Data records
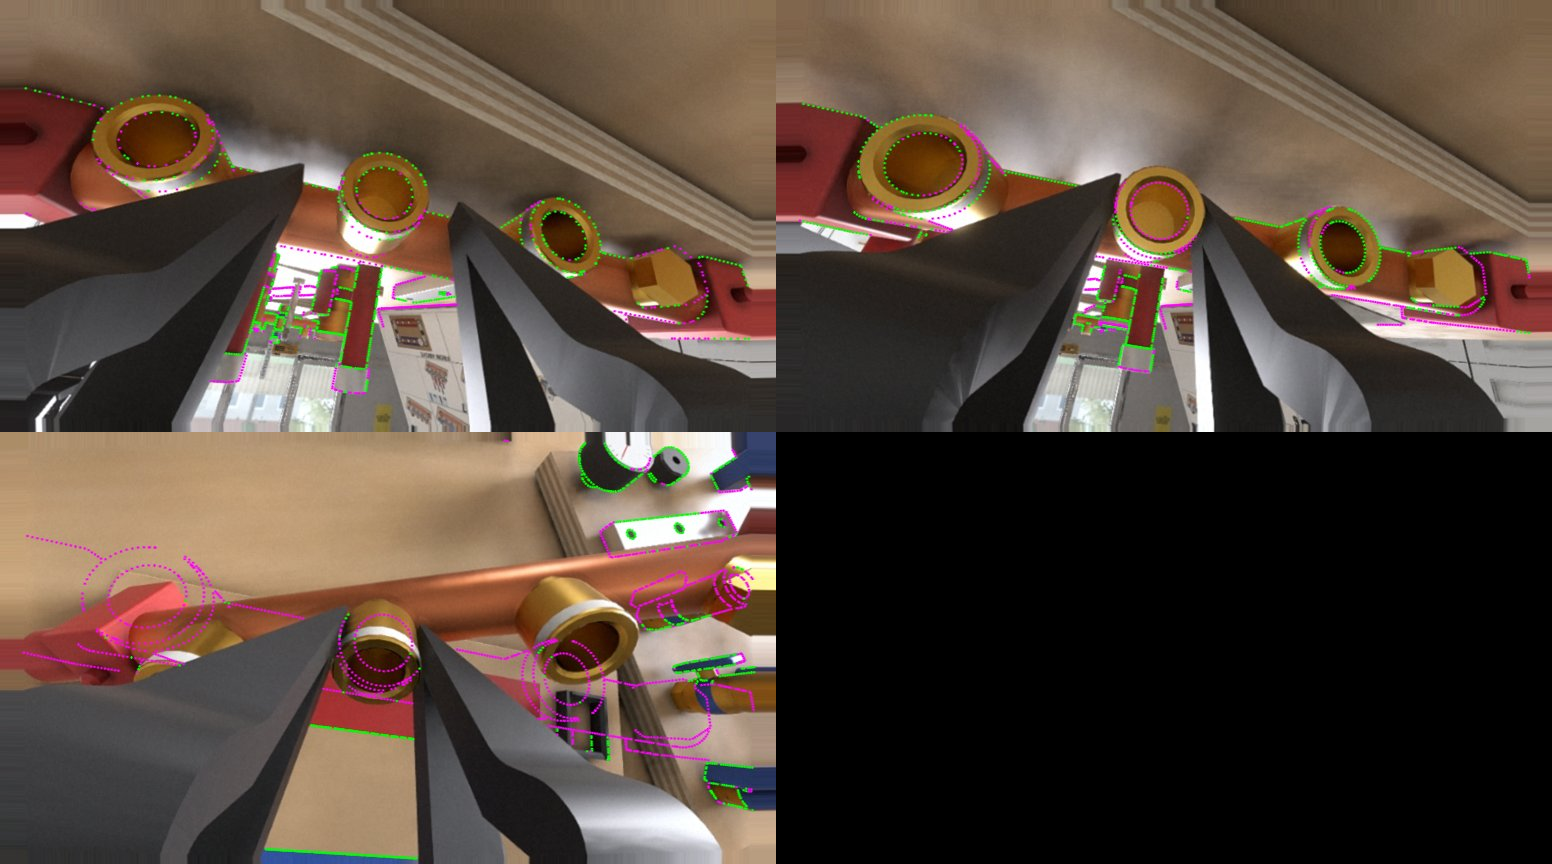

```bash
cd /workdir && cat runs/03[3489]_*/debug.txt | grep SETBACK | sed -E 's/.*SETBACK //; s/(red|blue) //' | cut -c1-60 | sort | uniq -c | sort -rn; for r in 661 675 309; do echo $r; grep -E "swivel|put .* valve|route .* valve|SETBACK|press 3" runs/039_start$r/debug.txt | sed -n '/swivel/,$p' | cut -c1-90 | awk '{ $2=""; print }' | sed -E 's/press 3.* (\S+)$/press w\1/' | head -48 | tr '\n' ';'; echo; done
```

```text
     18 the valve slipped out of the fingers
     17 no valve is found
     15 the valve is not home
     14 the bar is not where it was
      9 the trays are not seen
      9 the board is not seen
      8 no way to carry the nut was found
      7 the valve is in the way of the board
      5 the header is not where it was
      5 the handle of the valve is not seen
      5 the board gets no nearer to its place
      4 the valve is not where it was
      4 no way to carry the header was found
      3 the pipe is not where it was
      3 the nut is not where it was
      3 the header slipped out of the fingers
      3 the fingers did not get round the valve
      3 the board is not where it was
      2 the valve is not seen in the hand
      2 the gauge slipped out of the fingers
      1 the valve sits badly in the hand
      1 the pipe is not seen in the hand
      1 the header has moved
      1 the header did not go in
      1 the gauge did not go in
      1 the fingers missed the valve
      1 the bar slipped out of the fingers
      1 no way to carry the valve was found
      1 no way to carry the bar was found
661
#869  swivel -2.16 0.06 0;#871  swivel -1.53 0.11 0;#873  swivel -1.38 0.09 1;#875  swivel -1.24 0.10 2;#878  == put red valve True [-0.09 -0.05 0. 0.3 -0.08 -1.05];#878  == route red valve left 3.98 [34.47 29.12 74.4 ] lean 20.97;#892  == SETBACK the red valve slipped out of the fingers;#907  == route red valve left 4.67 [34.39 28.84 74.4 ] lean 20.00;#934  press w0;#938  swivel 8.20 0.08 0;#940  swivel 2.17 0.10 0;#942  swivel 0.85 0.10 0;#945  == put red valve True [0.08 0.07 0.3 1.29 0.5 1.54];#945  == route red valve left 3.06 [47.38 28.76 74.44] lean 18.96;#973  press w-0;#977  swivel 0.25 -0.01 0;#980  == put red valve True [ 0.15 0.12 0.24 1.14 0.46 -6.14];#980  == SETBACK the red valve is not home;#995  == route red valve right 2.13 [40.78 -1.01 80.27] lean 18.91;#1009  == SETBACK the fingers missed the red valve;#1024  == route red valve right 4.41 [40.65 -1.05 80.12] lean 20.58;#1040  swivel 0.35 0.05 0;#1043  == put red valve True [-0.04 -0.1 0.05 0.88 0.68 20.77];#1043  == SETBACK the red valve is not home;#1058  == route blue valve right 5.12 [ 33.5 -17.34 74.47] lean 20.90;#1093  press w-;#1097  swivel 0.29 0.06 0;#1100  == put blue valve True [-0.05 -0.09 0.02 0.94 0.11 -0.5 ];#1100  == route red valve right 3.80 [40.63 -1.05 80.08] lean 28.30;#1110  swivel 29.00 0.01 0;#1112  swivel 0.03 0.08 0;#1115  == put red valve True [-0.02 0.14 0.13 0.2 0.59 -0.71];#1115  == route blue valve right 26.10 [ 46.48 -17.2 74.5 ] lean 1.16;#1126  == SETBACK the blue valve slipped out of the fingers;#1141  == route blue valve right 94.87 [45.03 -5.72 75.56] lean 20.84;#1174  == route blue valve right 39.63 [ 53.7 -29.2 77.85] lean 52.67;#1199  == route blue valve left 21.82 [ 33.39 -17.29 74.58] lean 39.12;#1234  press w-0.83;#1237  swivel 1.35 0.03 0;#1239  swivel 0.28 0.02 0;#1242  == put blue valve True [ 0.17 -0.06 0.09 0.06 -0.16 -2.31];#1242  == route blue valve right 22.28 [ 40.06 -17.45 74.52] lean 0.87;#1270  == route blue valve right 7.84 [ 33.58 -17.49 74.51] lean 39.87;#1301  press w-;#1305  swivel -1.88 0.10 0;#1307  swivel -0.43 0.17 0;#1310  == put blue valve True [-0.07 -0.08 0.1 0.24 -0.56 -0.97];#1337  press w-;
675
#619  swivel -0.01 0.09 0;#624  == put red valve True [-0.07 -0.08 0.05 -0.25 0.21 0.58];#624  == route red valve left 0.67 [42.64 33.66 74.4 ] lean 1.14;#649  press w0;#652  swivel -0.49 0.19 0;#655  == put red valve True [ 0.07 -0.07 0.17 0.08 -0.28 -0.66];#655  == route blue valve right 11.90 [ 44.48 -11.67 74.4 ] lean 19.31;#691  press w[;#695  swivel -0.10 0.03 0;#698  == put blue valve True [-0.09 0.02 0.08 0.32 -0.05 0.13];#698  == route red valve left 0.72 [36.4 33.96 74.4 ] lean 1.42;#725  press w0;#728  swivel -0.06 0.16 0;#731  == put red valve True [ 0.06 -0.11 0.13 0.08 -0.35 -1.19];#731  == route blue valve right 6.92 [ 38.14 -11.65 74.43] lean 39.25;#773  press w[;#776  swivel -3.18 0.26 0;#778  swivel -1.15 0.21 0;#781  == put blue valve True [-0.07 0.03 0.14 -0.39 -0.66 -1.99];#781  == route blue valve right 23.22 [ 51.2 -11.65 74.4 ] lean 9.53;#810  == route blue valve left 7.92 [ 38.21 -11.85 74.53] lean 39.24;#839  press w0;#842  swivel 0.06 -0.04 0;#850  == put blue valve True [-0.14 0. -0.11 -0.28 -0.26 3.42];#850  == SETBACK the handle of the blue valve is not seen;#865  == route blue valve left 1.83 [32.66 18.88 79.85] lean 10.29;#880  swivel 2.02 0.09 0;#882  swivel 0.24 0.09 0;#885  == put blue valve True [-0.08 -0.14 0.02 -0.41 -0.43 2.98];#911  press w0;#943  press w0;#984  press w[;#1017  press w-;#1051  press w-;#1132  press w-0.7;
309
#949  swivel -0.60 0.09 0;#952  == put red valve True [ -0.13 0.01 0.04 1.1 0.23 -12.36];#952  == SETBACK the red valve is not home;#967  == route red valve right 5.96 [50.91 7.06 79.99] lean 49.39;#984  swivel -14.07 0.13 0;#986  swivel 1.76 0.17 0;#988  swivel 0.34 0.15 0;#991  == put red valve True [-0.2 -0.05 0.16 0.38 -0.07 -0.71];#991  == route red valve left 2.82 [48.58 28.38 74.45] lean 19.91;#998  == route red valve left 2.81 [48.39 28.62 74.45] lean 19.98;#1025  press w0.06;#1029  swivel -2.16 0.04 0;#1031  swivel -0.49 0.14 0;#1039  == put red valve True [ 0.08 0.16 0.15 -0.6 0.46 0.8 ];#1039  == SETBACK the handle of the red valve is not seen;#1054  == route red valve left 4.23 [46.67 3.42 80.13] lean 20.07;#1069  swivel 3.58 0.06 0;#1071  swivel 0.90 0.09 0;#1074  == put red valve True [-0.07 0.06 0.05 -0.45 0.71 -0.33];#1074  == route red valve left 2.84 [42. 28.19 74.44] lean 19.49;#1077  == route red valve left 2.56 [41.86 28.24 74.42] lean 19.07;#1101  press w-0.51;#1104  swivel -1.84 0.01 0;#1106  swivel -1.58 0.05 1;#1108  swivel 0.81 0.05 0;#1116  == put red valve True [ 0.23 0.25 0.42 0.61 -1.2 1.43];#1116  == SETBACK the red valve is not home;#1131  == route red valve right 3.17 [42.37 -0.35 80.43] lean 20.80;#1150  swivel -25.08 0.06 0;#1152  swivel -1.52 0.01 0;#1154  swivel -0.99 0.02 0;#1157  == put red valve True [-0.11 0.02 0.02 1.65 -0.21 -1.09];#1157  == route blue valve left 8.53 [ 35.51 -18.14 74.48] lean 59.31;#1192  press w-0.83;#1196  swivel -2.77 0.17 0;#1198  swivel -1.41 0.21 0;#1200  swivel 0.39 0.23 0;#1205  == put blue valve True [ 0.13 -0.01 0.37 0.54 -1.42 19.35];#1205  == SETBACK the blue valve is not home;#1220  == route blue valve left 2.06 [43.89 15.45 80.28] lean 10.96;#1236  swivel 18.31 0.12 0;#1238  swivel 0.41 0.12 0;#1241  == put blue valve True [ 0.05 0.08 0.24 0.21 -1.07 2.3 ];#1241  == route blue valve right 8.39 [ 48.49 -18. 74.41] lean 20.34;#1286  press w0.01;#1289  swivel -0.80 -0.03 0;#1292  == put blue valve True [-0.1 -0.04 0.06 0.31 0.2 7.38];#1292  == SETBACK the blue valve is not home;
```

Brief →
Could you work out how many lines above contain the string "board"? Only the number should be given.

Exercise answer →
4